After the war he came home, joined the Quakers, and married a German-American girl. Sixty three years later death did them part on Valentine's day.

But what a ride it has been. They raised six kids. Most fathers take their kids out to play. Ours took his wife and kids out to play in the sky. That's right, in the sky. Sure, he built us a sandbox and swing set, but, come on... He showed us how the clouds and the terrain can give away the secrets of the wind. He could find where it rose and fell. He knew where the waves were. He palled around with hawks. Light planes and gliders took us around, over, under, and through the clouds.

"Look, there's our house." It was the one with the shiny roof. He coated it with something reflective to keep it from warming up too much in the summer. He also put up insulating tiles under it to keep us warm in the winter. The snow piled up on our roof showed that it worked. This was in the sixties while the rest of America was binging on energy. Later, in the nineties he built a super efficient house from prefabricated highly insulated panels.

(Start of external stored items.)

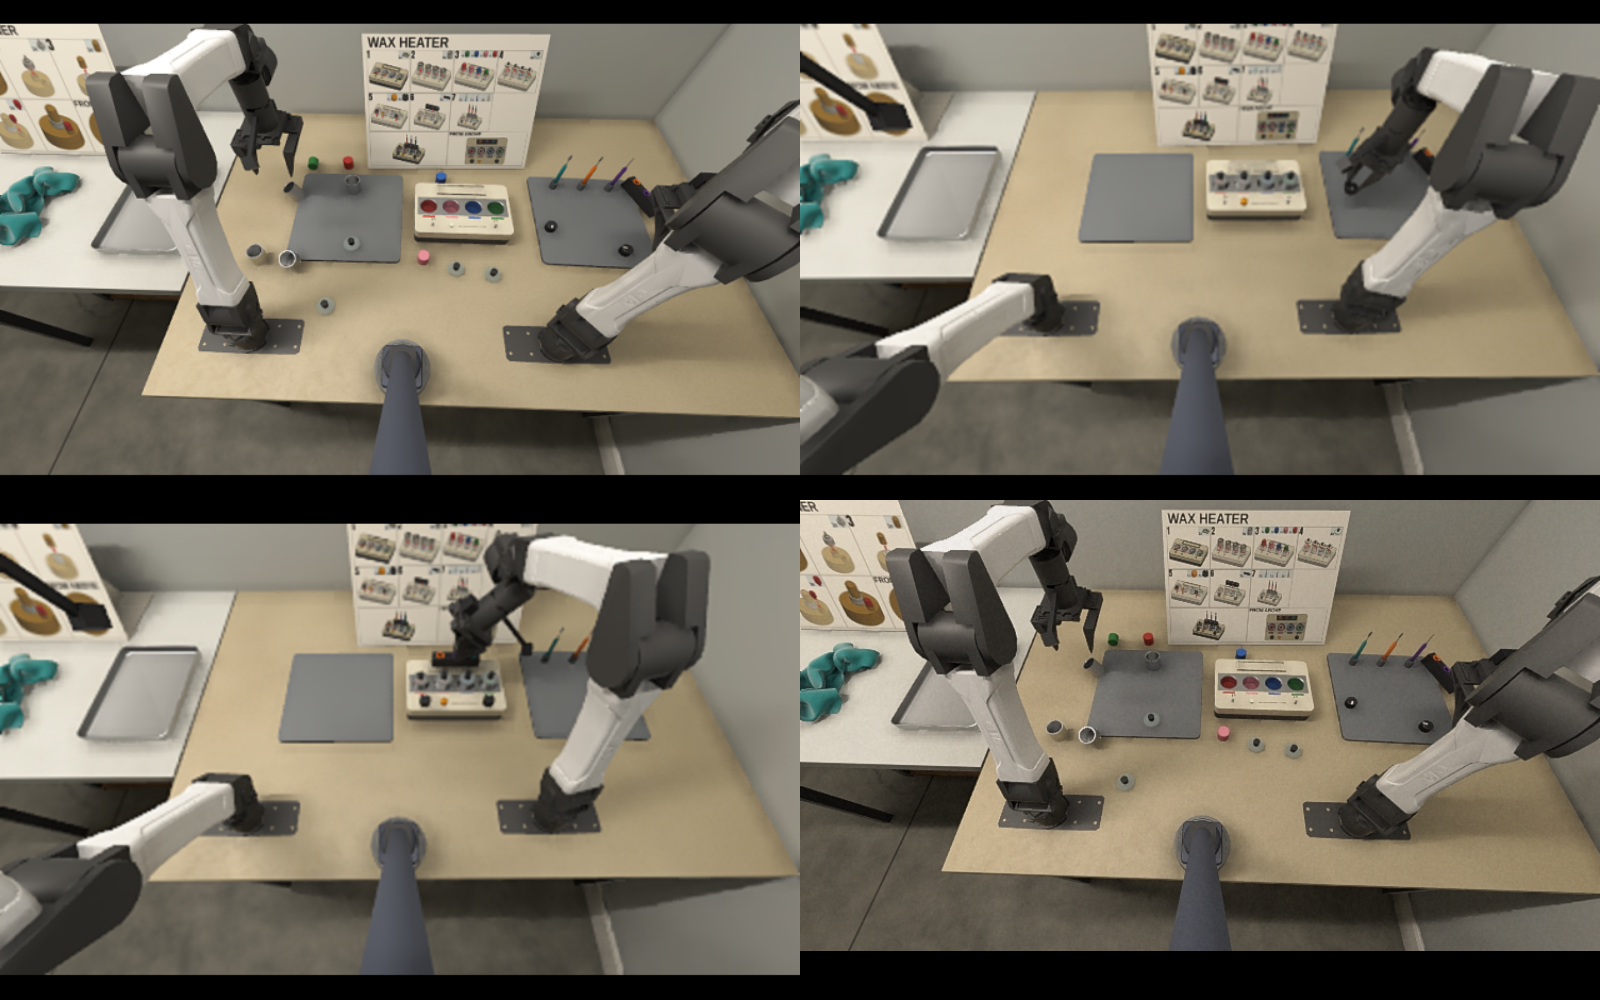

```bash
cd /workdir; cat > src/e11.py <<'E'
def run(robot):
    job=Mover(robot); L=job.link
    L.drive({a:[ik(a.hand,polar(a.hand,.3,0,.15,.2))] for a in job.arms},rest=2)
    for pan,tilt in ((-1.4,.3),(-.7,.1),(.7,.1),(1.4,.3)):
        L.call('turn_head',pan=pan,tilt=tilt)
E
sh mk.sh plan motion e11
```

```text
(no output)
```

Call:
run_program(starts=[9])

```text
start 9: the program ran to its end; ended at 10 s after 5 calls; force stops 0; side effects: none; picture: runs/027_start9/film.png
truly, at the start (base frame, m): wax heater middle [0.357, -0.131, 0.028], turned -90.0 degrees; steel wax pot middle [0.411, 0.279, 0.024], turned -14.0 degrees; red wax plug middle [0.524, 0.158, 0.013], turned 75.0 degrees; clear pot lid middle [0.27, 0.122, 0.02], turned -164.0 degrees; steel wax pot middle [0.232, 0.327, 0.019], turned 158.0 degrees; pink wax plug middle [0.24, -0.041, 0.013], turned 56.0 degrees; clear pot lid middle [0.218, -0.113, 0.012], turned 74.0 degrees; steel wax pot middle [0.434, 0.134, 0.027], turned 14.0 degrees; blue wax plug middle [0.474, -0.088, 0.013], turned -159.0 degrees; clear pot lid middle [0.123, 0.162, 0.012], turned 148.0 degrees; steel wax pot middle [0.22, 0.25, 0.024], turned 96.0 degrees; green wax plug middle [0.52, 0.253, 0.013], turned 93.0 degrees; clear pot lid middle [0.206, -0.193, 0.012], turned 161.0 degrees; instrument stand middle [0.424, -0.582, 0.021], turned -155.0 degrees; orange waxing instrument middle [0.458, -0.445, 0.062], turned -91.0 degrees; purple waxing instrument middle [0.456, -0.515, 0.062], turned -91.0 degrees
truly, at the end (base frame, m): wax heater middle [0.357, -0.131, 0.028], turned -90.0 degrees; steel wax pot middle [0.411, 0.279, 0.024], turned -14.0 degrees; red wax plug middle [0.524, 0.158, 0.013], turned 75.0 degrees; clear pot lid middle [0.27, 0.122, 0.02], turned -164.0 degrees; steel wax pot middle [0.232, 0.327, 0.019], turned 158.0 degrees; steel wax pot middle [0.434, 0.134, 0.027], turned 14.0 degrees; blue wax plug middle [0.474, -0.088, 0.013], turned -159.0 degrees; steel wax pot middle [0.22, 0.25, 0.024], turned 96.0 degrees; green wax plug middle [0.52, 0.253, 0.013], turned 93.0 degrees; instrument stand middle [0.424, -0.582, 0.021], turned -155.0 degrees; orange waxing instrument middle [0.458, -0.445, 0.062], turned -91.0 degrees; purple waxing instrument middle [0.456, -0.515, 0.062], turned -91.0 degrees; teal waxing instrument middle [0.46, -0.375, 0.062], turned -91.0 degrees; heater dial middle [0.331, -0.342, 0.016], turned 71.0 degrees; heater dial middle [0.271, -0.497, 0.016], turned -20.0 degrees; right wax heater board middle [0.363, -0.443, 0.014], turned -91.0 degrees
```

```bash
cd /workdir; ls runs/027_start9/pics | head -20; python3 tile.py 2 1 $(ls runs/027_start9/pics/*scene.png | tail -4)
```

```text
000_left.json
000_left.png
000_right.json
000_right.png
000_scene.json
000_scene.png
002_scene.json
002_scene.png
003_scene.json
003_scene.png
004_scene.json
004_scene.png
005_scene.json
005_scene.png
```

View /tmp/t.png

In 1953 he took his young family to visit relatives in Indiana. He had gotten his master's degree in Business at the University of Chicago and he and his wife, Doris, moved to New York to start his woking career as an industrial engineer. While on this visit he got into a car crash. Everyone, except one son went through the windshield. So when he got back to New York he hunted down an aircraft supplier and bought some seat belts. Such things weren't really available for cars, but he drilled some holes in the floor of his 1949 Ford and bolted those airplane belts in there. So we werre probably one of the first families in America to be strapped in. Ironically, he never got in another car crash the rest of his life.

SkyView Acres

In 1957 he moved his family to an intentional interracial and interdenominational (including atheists) cooperative community. There his fifth and sixth child were born. There were woods to run around in and a co-op simming hole and a co-op ball field. They had community events like work days, folk dancing, and father-son softball games (yes, girls also played). In one of these games he stepped to the plate batting left handed. This was a handicap the fathers gave to the sons, batting from their weak side. He swung and shocked everyone, and I mean everyone, by a swift swing jacking out a line drive home run. He was never a baseball player. It must have been the tennis he played in college.

Somewhere in here he took up flying gliders, or, more properly, sailplanes.

In the eighties he put a computer in his car so he could get direct feedback on how his driving affected his mileage. Now days they call it hyper miling and some new cars have such computers built in. He got 70 mpg in that car. But, the car that I really liked was not at all efficient. In the late sixties he bought a cream colored Jaguar XK-150. It had red leather seats and rolling up to high school in that ride was bliss for his oldest son.

Long Island

In (date?) he helped design and had built an energy efficient house out in Eastern Long Island so that they could be near the new grand children.

California

After a long and far ranging search they moved into a retirement center in Davis, California. It was to be their last move. Not coincidentally it was also not terribly far from Berkeley where they had three young grandsons. He tried to talk the retirement center into installing more efficient lighting and taking other steps. They didn't really respond - until energy suddently got expensive. They they turned to him and he helped get a co-generation facility going there. In his last years he struggled with advanced Parkinson's Disease. He *never* spoke a word of complaint about it.